A sudden breeze tousles my hair, matching the frantic rhythm of my heart as my eyes scan each image. My hand trembles, a surge of hysteria blooming inside me, as my brain races to catch up.
How did this get here?
When did he put it here?
When did he take these pictures?
With my heart thundering and a well of emotion gathering between my lids, I lift the top of the beautifully decorated box. My stomach catapults as I pluck the picture of the two of us lying on his bed.
I’d taken it on his phone, my teeth grazing his scruffy jaw, my smile evident, while he stares humorlessly into the camera. It was a picture we’d taken right after making love. A picture I’d giggled looking at because, if nothing else captured the essence of Hudson Case, it was that—a man who couldn’t be bothered to smile for a camera, for anyone, really, but would freely smile at me.
Beguiling, bewitching . . .
But mostly . . . betraying.
A drop of something wet falls onto one of the papers underneath, and when the breeze touches my face and my cheek tingles, I realize it’s my tear.
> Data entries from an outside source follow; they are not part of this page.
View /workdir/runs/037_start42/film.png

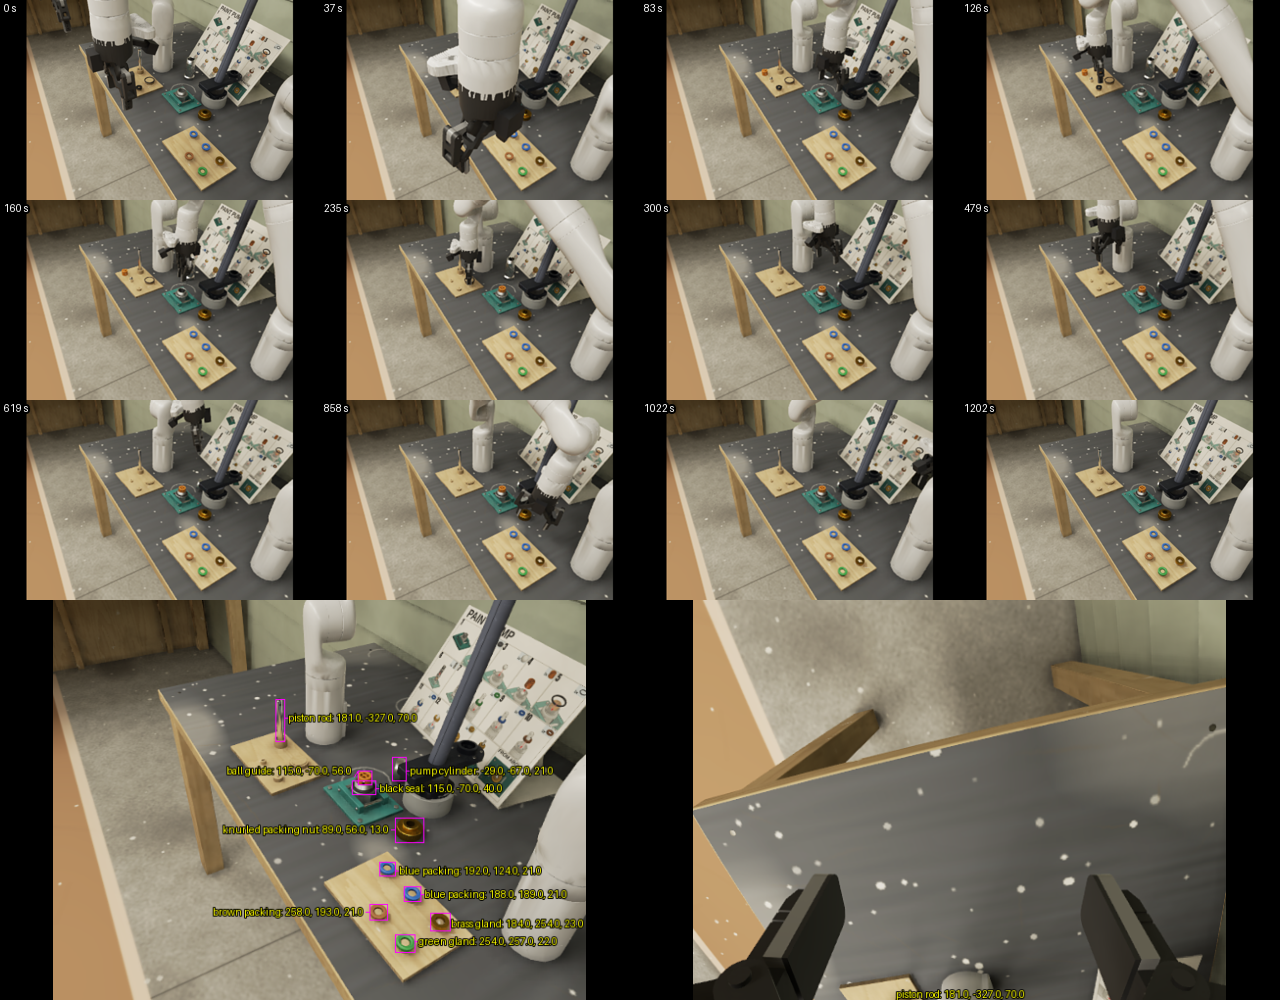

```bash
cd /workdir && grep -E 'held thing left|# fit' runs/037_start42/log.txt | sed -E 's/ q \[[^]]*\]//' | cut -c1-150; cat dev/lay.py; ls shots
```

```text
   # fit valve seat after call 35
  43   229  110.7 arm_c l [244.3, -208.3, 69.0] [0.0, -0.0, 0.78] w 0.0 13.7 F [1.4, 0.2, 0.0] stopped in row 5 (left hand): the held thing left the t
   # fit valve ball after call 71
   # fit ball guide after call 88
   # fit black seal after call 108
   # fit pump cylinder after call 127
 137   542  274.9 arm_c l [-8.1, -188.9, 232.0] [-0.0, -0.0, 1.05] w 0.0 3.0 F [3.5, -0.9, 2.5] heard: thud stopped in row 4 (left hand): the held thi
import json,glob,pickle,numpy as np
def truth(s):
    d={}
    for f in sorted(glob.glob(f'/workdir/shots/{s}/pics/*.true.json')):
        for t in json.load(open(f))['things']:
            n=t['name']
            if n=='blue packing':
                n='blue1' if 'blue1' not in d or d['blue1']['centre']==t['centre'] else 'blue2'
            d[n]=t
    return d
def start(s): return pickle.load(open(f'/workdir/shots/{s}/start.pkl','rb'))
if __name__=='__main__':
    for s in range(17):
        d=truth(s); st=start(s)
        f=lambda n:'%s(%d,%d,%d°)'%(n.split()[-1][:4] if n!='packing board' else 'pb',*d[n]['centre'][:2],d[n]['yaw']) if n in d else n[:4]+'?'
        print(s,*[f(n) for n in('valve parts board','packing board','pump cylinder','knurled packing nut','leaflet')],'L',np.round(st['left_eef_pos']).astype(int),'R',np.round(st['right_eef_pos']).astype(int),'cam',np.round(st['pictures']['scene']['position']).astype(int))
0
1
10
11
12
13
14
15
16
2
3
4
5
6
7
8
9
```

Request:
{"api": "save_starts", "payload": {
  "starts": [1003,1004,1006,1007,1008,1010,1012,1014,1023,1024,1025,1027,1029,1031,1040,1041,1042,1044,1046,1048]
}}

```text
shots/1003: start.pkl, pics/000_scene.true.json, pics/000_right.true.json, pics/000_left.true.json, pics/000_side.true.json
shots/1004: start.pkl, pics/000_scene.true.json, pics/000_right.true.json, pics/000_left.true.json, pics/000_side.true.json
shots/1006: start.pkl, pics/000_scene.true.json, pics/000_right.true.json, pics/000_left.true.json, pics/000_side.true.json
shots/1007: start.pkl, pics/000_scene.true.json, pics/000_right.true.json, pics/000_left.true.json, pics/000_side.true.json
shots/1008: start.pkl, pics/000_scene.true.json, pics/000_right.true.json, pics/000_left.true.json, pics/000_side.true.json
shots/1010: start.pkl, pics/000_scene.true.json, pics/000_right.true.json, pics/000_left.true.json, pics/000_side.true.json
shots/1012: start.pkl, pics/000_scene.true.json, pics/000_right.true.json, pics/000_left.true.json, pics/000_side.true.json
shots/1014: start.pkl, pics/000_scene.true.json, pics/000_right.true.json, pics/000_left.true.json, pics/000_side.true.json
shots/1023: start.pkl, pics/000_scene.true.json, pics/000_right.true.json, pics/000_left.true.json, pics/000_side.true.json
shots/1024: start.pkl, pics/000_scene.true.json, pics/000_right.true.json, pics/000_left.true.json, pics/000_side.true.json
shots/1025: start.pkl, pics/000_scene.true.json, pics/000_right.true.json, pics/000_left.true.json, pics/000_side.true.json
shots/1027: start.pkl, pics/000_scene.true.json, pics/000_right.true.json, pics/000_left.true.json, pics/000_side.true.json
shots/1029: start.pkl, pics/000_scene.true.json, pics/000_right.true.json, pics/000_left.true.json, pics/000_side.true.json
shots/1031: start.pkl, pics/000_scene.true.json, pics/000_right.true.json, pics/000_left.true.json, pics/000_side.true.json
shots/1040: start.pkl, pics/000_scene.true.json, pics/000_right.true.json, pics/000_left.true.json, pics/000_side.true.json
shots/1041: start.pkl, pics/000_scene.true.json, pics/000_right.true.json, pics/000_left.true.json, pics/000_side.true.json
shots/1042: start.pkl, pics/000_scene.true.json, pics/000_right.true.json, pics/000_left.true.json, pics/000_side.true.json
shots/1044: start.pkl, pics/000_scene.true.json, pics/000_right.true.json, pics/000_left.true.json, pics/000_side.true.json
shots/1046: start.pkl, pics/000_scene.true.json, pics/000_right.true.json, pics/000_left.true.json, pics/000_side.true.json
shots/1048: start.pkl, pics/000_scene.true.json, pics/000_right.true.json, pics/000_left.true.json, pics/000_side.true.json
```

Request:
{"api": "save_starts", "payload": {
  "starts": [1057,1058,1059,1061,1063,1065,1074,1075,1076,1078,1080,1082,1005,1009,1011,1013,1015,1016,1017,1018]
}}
Brushing the back of my hand over it, I pick up a handwritten note.
The night you walked out of your house in Christmas pajamas and bare feet.
A stone lodges inside my throat, a sob bubbling in my chest as I pick up more pieces of paper.
The time you scraped up your hands and knee, and I wanted to hold you hostage in my bathroom and kiss your lips.
The night you told me you were afraid of the dark.
When I heard you crying in your sleep.
The night you went into that dark shed, and I could hear your heart over the thunder that broke the sky.
When you made peppermint cookies for Kansas.
The time I painted orange over my head and heart on the life-size outline of myself. The time I painted you.
More tears drip down my cheek, staining the papers underneath, but I don’t dare move or turn around when footsteps tap the pavement behind me.
Footsteps that reverberate through me, setting every molecule alight, every heartbeat dancing, every butterfly soaring.
Footsteps that echo, even in the recesses of my dreams.
He’s here . . .
I read the next note.
The night I told you what I was afraid of.
My tears tumble over my lids as I raise my head, barely able to hold myself steady against the gentlest breeze and whispered words I’ll never forget—-a piece of himself he gave to me even that night.
“Finding someone worth changing for, only for her to realize I’m not worth the trouble.”